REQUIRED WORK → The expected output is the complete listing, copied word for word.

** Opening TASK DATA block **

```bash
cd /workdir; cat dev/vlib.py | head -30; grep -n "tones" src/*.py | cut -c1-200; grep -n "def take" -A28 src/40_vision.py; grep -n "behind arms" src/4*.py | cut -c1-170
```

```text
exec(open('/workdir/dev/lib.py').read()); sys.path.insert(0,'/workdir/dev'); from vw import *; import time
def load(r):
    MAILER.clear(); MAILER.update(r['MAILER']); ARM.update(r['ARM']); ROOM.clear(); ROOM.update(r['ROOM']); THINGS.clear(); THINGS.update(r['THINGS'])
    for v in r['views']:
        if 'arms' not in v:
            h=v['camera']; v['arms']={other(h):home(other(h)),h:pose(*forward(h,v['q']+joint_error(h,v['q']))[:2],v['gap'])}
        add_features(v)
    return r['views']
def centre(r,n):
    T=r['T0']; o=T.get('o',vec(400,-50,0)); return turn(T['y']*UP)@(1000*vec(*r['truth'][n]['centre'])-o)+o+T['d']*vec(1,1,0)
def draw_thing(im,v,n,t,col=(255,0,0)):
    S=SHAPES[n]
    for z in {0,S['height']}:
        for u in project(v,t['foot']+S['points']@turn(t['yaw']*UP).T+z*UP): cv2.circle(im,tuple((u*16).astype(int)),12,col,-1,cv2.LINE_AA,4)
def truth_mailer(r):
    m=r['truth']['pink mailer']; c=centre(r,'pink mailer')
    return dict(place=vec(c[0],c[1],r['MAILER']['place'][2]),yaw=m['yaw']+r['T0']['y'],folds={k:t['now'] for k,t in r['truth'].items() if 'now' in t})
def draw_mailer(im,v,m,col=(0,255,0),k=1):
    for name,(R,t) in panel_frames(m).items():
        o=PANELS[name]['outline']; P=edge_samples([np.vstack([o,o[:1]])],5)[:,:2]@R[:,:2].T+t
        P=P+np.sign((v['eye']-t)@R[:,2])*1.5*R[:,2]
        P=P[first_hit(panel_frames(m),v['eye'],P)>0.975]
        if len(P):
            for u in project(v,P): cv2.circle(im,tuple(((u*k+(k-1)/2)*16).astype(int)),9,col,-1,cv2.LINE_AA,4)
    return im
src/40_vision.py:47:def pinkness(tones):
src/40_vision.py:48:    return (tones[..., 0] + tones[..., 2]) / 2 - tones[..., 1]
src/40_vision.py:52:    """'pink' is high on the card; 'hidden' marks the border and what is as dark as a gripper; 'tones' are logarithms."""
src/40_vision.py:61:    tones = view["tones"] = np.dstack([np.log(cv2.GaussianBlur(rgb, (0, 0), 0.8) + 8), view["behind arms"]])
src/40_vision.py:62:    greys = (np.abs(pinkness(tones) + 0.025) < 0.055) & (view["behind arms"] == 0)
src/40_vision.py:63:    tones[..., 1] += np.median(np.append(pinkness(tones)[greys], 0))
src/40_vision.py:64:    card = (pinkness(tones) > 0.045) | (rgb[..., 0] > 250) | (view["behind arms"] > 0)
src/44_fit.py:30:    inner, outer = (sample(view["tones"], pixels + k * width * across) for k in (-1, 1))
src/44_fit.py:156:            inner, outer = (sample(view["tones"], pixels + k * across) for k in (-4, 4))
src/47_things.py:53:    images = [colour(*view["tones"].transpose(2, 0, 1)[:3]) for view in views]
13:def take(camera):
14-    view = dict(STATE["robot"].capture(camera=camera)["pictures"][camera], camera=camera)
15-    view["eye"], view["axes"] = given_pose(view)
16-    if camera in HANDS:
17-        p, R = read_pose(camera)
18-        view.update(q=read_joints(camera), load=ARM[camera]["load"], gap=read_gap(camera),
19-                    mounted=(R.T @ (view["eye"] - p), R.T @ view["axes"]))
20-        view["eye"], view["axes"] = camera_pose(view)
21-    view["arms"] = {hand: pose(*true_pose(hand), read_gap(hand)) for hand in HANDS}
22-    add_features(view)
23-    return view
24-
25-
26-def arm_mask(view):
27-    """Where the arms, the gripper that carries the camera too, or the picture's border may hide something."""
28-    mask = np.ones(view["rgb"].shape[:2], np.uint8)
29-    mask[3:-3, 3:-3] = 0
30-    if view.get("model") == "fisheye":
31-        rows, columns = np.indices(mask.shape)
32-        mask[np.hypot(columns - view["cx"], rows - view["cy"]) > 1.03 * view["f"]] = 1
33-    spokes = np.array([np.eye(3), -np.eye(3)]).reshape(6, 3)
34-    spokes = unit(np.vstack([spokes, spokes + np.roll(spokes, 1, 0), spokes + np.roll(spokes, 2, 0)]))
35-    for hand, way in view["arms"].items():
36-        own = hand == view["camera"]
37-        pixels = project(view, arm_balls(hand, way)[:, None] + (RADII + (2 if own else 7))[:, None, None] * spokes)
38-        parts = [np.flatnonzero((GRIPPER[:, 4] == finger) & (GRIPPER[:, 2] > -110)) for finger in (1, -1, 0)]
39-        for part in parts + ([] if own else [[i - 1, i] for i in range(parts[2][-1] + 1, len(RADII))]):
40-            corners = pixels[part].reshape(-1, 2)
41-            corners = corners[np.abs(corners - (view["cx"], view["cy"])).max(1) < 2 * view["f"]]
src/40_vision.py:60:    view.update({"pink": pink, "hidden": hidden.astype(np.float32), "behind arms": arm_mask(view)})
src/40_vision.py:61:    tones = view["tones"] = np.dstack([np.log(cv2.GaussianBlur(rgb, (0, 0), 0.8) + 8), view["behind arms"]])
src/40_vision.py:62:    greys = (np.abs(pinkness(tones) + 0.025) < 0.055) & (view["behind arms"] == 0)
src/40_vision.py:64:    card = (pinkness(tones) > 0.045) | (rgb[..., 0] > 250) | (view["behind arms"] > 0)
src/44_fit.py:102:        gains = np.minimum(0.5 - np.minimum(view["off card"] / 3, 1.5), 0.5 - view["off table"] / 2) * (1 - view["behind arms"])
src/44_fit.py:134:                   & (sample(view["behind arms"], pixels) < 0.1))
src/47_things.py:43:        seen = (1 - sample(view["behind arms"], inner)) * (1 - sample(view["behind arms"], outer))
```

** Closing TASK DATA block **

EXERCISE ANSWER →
```bash
cd /workdir; cat dev/vlib.py | head -30; grep -n "tones" src/*.py | cut -c1-200; grep -n "def take" -A28 src/40_vision.py; grep -n "behind arms" src/4*.py | cut -c1-170
```

```text
exec(open('/workdir/dev/lib.py').read()); sys.path.insert(0,'/workdir/dev'); from vw import *; import time
def load(r):
    MAILER.clear(); MAILER.update(r['MAILER']); ARM.update(r['ARM']); ROOM.clear(); ROOM.update(r['ROOM']); THINGS.clear(); THINGS.update(r['THINGS'])
    for v in r['views']:
        if 'arms' not in v:
            h=v['camera']; v['arms']={other(h):home(other(h)),h:pose(*forward(h,v['q']+joint_error(h,v['q']))[:2],v['gap'])}
        add_features(v)
    return r['views']
def centre(r,n):
    T=r['T0']; o=T.get('o',vec(400,-50,0)); return turn(T['y']*UP)@(1000*vec(*r['truth'][n]['centre'])-o)+o+T['d']*vec(1,1,0)
def draw_thing(im,v,n,t,col=(255,0,0)):
    S=SHAPES[n]
    for z in {0,S['height']}:
        for u in project(v,t['foot']+S['points']@turn(t['yaw']*UP).T+z*UP): cv2.circle(im,tuple((u*16).astype(int)),12,col,-1,cv2.LINE_AA,4)
def truth_mailer(r):
    m=r['truth']['pink mailer']; c=centre(r,'pink mailer')
    return dict(place=vec(c[0],c[1],r['MAILER']['place'][2]),yaw=m['yaw']+r['T0']['y'],folds={k:t['now'] for k,t in r['truth'].items() if 'now' in t})
def draw_mailer(im,v,m,col=(0,255,0),k=1):
    for name,(R,t) in panel_frames(m).items():
        o=PANELS[name]['outline']; P=edge_samples([np.vstack([o,o[:1]])],5)[:,:2]@R[:,:2].T+t
        P=P+np.sign((v['eye']-t)@R[:,2])*1.5*R[:,2]
        P=P[first_hit(panel_frames(m),v['eye'],P)>0.975]
        if len(P):
            for u in project(v,P): cv2.circle(im,tuple(((u*k+(k-1)/2)*16).astype(int)),9,col,-1,cv2.LINE_AA,4)
    return im
src/40_vision.py:47:def pinkness(tones):
src/40_vision.py:48:    return (tones[..., 0] + tones[..., 2]) / 2 - tones[..., 1]
src/40_vision.py:52:    """'pink' is high on the card; 'hidden' marks the border and what is as dark as a gripper; 'tones' are logarithms."""
src/40_vision.py:61:    tones = view["tones"] = np.dstack([np.log(cv2.GaussianBlur(rgb, (0, 0), 0.8) + 8), view["behind arms"]])
src/40_vision.py:62:    greys = (np.abs(pinkness(tones) + 0.025) < 0.055) & (view["behind arms"] == 0)
src/40_vision.py:63:    tones[..., 1] += np.median(np.append(pinkness(tones)[greys], 0))
src/40_vision.py:64:    card = (pinkness(tones) > 0.045) | (rgb[..., 0] > 250) | (view["behind arms"] > 0)
src/44_fit.py:30:    inner, outer = (sample(view["tones"], pixels + k * width * across) for k in (-1, 1))
src/44_fit.py:156:            inner, outer = (sample(view["tones"], pixels + k * across) for k in (-4, 4))
src/47_things.py:53:    images = [colour(*view["tones"].transpose(2, 0, 1)[:3]) for view in views]
13:def take(camera):
14-    view = dict(STATE["robot"].capture(camera=camera)["pictures"][camera], camera=camera)
15-    view["eye"], view["axes"] = given_pose(view)
16-    if camera in HANDS:
17-        p, R = read_pose(camera)
18-        view.update(q=read_joints(camera), load=ARM[camera]["load"], gap=read_gap(camera),
19-                    mounted=(R.T @ (view["eye"] - p), R.T @ view["axes"]))
20-        view["eye"], view["axes"] = camera_pose(view)
21-    view["arms"] = {hand: pose(*true_pose(hand), read_gap(hand)) for hand in HANDS}
22-    add_features(view)
23-    return view
24-
25-
26-def arm_mask(view):
27-    """Where the arms, the gripper that carries the camera too, or the picture's border may hide something."""
28-    mask = np.ones(view["rgb"].shape[:2], np.uint8)
29-    mask[3:-3, 3:-3] = 0
30-    if view.get("model") == "fisheye":
31-        rows, columns = np.indices(mask.shape)
32-        mask[np.hypot(columns - view["cx"], rows - view["cy"]) > 1.03 * view["f"]] = 1
33-    spokes = np.array([np.eye(3), -np.eye(3)]).reshape(6, 3)
34-    spokes = unit(np.vstack([spokes, spokes + np.roll(spokes, 1, 0), spokes + np.roll(spokes, 2, 0)]))
35-    for hand, way in view["arms"].items():
36-        own = hand == view["camera"]
37-        pixels = project(view, arm_balls(hand, way)[:, None] + (RADII + (2 if own else 7))[:, None, None] * spokes)
38-        parts = [np.flatnonzero((GRIPPER[:, 4] == finger) & (GRIPPER[:, 2] > -110)) for finger in (1, -1, 0)]
39-        for part in parts + ([] if own else [[i - 1, i] for i in range(parts[2][-1] + 1, len(RADII))]):
40-            corners = pixels[part].reshape(-1, 2)
41-            corners = corners[np.abs(corners - (view["cx"], view["cy"])).max(1) < 2 * view["f"]]
src/40_vision.py:60:    view.update({"pink": pink, "hidden": hidden.astype(np.float32), "behind arms": arm_mask(view)})
src/40_vision.py:61:    tones = view["tones"] = np.dstack([np.log(cv2.GaussianBlur(rgb, (0, 0), 0.8) + 8), view["behind arms"]])
src/40_vision.py:62:    greys = (np.abs(pinkness(tones) + 0.025) < 0.055) & (view["behind arms"] == 0)
src/40_vision.py:64:    card = (pinkness(tones) > 0.045) | (rgb[..., 0] > 250) | (view["behind arms"] > 0)
src/44_fit.py:102:        gains = np.minimum(0.5 - np.minimum(view["off card"] / 3, 1.5), 0.5 - view["off table"] / 2) * (1 - view["behind arms"])
src/44_fit.py:134:                   & (sample(view["behind arms"], pixels) < 0.1))
src/47_things.py:43:        seen = (1 - sample(view["behind arms"], inner)) * (1 - sample(view["behind arms"], outer))
```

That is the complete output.